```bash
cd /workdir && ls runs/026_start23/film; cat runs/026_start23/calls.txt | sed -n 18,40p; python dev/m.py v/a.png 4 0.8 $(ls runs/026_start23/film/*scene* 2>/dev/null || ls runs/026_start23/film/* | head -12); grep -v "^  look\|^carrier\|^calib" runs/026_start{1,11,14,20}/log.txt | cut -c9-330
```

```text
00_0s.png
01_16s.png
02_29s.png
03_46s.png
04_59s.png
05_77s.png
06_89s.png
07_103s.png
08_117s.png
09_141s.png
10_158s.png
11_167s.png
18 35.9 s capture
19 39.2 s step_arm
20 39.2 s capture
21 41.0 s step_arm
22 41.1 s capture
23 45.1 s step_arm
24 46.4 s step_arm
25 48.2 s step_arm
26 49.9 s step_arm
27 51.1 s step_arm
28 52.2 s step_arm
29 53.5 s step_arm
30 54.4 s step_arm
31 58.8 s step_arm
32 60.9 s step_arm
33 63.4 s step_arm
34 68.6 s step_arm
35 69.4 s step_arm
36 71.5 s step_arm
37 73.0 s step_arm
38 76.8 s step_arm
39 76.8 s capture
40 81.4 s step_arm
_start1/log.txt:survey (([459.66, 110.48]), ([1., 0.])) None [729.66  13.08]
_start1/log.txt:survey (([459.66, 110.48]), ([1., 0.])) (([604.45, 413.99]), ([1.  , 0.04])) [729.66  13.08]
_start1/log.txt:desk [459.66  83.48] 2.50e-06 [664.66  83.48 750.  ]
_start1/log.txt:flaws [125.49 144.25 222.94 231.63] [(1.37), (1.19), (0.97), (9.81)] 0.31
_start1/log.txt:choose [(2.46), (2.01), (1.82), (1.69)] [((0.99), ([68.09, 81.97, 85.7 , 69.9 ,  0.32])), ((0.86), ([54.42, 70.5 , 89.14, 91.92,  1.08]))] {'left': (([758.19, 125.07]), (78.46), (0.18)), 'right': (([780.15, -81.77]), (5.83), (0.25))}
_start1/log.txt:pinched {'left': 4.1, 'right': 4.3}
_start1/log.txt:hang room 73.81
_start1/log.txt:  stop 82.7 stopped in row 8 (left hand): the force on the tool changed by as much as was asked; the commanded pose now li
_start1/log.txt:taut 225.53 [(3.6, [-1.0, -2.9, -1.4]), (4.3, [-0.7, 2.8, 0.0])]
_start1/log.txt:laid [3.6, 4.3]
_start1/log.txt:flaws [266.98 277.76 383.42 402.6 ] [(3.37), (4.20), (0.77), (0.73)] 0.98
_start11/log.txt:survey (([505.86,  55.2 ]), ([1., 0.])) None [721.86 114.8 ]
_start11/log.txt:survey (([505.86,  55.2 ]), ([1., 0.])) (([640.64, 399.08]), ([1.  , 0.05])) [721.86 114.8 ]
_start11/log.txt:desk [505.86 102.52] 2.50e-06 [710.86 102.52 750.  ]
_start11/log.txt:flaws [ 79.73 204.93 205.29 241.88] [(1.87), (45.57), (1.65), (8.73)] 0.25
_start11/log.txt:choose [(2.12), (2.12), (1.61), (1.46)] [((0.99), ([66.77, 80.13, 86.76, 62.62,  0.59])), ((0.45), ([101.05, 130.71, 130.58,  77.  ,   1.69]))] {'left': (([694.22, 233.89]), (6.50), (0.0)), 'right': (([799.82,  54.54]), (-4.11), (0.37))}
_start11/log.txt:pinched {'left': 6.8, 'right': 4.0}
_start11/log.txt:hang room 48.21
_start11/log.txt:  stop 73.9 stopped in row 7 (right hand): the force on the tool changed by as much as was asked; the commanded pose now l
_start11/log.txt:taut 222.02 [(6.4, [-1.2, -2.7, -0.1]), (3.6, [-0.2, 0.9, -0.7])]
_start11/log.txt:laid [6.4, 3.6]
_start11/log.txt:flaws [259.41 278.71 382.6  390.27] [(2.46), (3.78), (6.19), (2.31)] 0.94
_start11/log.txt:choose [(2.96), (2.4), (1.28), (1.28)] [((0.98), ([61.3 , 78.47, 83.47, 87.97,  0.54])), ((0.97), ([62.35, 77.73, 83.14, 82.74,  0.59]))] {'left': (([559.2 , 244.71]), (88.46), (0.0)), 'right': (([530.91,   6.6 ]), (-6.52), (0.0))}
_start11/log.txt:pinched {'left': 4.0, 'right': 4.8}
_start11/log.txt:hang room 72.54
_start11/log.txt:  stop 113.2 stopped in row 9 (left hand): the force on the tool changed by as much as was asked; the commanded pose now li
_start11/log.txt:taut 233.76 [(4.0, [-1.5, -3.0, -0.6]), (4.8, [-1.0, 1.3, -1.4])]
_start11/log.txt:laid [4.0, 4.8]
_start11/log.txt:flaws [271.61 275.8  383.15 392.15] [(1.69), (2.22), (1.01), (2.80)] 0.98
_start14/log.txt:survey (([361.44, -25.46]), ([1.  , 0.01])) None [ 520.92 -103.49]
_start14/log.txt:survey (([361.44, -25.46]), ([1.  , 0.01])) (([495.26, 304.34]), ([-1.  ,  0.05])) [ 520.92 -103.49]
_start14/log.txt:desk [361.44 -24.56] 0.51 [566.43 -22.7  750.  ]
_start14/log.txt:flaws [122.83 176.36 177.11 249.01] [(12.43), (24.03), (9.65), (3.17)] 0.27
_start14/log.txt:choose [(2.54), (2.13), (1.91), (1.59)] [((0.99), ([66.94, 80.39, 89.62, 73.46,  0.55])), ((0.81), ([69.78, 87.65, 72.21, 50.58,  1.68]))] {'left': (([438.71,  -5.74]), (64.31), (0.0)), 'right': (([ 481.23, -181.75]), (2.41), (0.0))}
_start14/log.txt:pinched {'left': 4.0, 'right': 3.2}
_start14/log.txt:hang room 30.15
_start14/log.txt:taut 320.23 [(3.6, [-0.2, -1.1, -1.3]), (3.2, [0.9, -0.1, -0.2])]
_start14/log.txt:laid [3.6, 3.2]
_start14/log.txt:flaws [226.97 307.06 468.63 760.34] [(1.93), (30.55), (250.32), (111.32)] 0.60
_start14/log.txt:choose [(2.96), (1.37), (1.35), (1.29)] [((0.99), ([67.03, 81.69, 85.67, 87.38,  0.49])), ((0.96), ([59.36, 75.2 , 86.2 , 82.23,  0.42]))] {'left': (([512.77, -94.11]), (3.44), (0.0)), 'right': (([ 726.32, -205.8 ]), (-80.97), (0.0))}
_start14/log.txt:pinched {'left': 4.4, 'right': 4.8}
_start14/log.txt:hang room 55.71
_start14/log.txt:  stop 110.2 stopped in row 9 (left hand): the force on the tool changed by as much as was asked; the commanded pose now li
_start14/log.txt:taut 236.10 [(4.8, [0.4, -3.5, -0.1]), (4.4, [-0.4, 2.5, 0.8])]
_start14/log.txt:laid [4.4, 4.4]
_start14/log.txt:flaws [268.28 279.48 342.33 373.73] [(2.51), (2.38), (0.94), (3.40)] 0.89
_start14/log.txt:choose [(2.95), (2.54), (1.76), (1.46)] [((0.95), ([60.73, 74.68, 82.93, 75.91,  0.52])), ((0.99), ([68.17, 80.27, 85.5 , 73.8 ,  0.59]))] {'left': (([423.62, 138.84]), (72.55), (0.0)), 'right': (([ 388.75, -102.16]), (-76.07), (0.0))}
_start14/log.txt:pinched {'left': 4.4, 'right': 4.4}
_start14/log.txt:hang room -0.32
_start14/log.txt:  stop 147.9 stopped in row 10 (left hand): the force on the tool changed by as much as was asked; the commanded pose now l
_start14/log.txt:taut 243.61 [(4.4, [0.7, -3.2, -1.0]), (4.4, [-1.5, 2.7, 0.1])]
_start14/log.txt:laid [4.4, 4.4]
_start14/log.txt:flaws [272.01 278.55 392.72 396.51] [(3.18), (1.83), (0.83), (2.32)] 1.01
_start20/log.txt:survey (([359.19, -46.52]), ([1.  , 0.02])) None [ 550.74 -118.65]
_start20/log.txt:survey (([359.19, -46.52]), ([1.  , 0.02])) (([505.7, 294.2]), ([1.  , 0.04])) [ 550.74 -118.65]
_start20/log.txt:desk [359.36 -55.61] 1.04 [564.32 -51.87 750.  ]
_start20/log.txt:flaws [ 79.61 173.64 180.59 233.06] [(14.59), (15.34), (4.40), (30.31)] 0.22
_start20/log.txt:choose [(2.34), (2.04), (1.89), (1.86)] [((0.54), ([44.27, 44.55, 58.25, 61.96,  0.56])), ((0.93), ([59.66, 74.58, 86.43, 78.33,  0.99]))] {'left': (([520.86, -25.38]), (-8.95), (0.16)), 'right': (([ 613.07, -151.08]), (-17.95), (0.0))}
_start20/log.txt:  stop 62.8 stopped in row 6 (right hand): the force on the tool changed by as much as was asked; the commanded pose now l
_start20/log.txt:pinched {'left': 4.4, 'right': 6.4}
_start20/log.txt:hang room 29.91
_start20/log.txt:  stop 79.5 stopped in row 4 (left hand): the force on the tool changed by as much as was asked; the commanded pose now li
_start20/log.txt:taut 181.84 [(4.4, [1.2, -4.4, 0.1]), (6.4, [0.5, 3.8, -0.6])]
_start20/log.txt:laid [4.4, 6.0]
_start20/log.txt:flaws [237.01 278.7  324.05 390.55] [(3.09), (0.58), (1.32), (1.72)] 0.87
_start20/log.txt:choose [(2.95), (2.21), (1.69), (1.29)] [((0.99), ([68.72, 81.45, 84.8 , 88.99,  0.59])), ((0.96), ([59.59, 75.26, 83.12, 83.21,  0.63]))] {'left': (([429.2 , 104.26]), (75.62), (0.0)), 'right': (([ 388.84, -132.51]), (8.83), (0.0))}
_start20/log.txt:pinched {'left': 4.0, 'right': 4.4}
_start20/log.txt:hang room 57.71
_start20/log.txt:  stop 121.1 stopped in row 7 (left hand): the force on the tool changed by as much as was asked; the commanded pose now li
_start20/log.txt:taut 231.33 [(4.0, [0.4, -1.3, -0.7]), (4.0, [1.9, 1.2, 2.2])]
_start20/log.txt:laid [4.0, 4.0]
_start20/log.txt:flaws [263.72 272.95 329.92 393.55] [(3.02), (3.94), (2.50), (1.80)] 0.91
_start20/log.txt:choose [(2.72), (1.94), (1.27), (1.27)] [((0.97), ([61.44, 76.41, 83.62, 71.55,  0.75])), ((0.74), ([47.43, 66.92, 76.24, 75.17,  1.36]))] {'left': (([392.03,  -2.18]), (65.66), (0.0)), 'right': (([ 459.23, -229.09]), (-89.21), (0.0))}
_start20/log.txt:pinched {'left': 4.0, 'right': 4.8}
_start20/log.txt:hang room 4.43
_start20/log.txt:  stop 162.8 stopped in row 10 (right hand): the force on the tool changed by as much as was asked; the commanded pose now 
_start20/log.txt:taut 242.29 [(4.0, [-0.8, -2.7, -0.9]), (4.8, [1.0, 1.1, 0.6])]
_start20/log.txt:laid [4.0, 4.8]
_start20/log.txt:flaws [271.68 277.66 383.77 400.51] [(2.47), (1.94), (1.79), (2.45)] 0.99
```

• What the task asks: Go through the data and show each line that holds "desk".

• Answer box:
_start1/log.txt:desk [459.66  83.48] 2.50e-06 [664.66  83.48 750.  ]
_start11/log.txt:desk [505.86 102.52] 2.50e-06 [710.86 102.52 750.  ]
_start14/log.txt:desk [361.44 -24.56] 0.51 [566.43 -22.7  750.  ]
_start20/log.txt:desk [359.36 -55.61] 1.04 [564.32 -51.87 750.  ]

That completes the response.